No sentido de que as medidas cautelares não podem ser utilizadas quando a prisão é considerada ilegal, valiosa a Ementa do Recurso em Habeas Corpus Nº 110.779 - Sp (2019/0096542-7), in verbis:
RECURSO EM HABEAS CORPUS. OPERAÇÃO PEDRA NO CAMINHO. ESTELIONATO MAJORADO, ASSOCIAÇÃO CRIMINOSA, FRAUDE À LICITAÇÃO E CRIME CONTRA A ORDEM ECONÔMICA. MEDIDAS CAUTELARES DIVERSAS DA PRISÃO. FUNDAMENTAÇÃO INIDÔNEA. RECURSO PROVIDO. 1. Tanto a prisão preventiva (stricto sensu) quanto as demais medidas cautelares pessoais introduzidas pela Lei n. 12.403/2011 destinam-se a proteger os meios (a atividade probatória) e os fins do processo penal (a realização da justiça, com a restauração da ordem jurídica e da paz pública e, eventualmente, a imposição de pena a quem for comprovadamente culpado) ou, ainda, a própria comunidade social, ameaçada ante a perspectiva de abalo à ordem pública pela provável prática de novas infrações penais. O que varia, portanto, não é a justificativa ou a razão final das diversas cautelas (inclusive a mais extrema, a prisão preventiva), mas a dose de sacrifício pessoal decorrente de cada uma delas. 2. Vale dizer, a imposição de qualquer providência cautelar, sobretudo as de natureza pessoal, exige demonstração de sua necessidade, tendo em vista o risco que a liberdade plena do acusado representa para algum bem ou interesse relativo aos meios ou aos fins do processo. 3. Não se mostram suficientes as razões invocadas pelo Tribunal de origem para embasar a imposição de medidas diversas da prisão ao recorrente, porquanto o próprio acórdão foi claro ao asseverar que o Juízo de primeiro grau não realizou a devida análise da cautelaridade a fim de decretar a custódia preventiva, tanto que reconheceu expressamente que "não se verifica o risco concreto a justificar como necessária a imposição da prisão preventiva". 4. A jurisprudência desta Corte Superior é firme em assinalar a impossibilidade de se agregarem fundamentos diversos, em habeas corpus, para negar ou até mesmo conceder em parte o pedido defensivo. Dito de outra forma, quando o Tribunal a quo asseverou que a decisão do Juízo de primeiro grau não lançou argumentos concretos e bastantes a justificar a prisão provisória, a ele cabia, apenas, a revogação da medida. 5. Recurso provido para cassar o acórdão no ponto em que impôs ao acusado o cumprimento de medidas cautelares.

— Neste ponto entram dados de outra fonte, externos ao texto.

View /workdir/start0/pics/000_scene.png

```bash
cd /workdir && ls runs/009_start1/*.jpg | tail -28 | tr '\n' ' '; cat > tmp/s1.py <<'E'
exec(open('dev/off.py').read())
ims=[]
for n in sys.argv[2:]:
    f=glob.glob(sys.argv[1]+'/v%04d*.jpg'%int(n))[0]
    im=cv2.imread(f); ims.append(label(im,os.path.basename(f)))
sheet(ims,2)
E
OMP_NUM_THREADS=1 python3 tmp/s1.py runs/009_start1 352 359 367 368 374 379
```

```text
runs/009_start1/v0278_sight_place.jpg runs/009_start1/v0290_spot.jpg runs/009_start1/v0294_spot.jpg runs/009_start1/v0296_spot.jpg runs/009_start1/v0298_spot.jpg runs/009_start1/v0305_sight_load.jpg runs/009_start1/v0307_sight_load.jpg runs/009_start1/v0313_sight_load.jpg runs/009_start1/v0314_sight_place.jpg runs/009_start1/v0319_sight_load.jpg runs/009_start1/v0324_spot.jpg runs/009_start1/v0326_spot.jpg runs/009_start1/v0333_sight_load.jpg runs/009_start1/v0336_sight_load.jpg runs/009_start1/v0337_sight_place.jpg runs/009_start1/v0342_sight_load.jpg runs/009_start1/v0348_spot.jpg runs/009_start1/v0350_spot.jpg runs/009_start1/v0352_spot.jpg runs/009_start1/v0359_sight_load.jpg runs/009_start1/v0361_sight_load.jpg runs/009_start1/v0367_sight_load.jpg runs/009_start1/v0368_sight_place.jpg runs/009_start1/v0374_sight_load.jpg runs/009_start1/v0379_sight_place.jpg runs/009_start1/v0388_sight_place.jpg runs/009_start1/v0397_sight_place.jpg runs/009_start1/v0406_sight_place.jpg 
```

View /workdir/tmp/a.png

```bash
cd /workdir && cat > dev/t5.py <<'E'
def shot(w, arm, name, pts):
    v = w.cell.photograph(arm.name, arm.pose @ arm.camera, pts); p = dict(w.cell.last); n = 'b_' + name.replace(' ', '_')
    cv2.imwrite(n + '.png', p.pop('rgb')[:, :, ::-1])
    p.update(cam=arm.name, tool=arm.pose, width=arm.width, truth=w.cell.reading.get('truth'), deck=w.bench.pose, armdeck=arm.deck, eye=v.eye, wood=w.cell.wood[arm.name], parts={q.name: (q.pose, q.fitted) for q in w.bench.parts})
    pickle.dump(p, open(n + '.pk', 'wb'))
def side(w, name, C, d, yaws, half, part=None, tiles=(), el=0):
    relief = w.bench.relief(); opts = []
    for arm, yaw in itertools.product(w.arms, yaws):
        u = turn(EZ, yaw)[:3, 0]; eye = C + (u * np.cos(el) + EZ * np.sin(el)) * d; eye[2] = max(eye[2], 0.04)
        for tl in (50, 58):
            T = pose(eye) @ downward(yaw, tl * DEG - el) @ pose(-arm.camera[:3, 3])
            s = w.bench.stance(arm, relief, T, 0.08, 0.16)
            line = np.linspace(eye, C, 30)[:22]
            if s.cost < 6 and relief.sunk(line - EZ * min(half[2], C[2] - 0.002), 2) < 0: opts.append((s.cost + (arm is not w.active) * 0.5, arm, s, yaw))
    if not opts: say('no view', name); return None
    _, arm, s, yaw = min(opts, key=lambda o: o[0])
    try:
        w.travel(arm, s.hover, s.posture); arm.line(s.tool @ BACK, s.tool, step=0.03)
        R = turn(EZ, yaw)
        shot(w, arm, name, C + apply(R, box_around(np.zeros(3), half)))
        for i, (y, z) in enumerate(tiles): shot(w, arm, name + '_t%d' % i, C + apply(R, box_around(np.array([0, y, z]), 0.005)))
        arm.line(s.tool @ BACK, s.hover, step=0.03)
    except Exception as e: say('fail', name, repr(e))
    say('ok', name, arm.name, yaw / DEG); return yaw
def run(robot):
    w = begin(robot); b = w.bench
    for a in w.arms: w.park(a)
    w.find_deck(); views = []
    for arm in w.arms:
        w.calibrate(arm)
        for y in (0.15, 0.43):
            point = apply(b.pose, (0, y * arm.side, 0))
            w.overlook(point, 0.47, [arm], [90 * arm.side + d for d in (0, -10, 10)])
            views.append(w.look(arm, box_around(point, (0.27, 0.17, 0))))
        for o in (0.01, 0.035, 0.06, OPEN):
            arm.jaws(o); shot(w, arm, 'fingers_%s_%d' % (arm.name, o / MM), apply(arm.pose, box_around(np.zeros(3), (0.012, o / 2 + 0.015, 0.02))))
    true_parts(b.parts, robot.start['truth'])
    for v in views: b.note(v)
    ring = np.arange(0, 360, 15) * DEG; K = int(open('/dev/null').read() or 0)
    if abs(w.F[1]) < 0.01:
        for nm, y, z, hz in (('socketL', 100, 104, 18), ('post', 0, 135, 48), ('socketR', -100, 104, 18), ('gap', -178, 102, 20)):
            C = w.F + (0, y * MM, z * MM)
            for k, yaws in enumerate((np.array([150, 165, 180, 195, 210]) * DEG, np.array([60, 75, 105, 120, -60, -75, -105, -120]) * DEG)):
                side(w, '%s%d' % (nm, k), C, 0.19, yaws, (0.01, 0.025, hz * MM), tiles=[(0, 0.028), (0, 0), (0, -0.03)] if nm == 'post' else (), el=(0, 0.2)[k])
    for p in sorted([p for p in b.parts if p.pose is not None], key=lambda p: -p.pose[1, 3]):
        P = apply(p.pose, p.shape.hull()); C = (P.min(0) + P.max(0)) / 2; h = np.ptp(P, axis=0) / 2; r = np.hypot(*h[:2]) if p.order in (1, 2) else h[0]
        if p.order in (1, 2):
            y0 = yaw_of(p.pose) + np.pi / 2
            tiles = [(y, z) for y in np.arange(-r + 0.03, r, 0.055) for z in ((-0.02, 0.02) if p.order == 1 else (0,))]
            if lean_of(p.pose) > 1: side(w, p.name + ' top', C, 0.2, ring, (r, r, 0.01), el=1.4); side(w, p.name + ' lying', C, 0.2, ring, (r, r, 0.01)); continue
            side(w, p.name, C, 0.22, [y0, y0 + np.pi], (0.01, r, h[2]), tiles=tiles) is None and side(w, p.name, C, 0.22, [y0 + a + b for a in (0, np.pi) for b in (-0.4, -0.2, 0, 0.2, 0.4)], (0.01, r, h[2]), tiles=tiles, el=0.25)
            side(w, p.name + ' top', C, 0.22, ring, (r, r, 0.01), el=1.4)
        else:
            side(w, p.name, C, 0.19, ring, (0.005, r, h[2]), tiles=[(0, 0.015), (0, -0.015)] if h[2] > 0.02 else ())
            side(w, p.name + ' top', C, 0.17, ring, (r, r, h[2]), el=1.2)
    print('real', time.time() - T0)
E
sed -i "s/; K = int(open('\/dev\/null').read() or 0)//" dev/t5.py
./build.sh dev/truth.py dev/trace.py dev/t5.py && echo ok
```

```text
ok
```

Assim, toda a vez que a prisão, por si só, for considerada ilegal, não há justificativa para que seja substituída por qualquer medida cautelar. A medida cautelar será igualmente ilegal quando substituir a prisão ilegal.
Por fim, não se pode olvidar que o processo, no ensinamento de Geraldo Prado, “não é apenas o instrumento de composição do litígio penal, mas, sobretudo, um instrumento político de participação, com maior ou menor intensidade, conforme evolua o nível de democratização da sociedade”.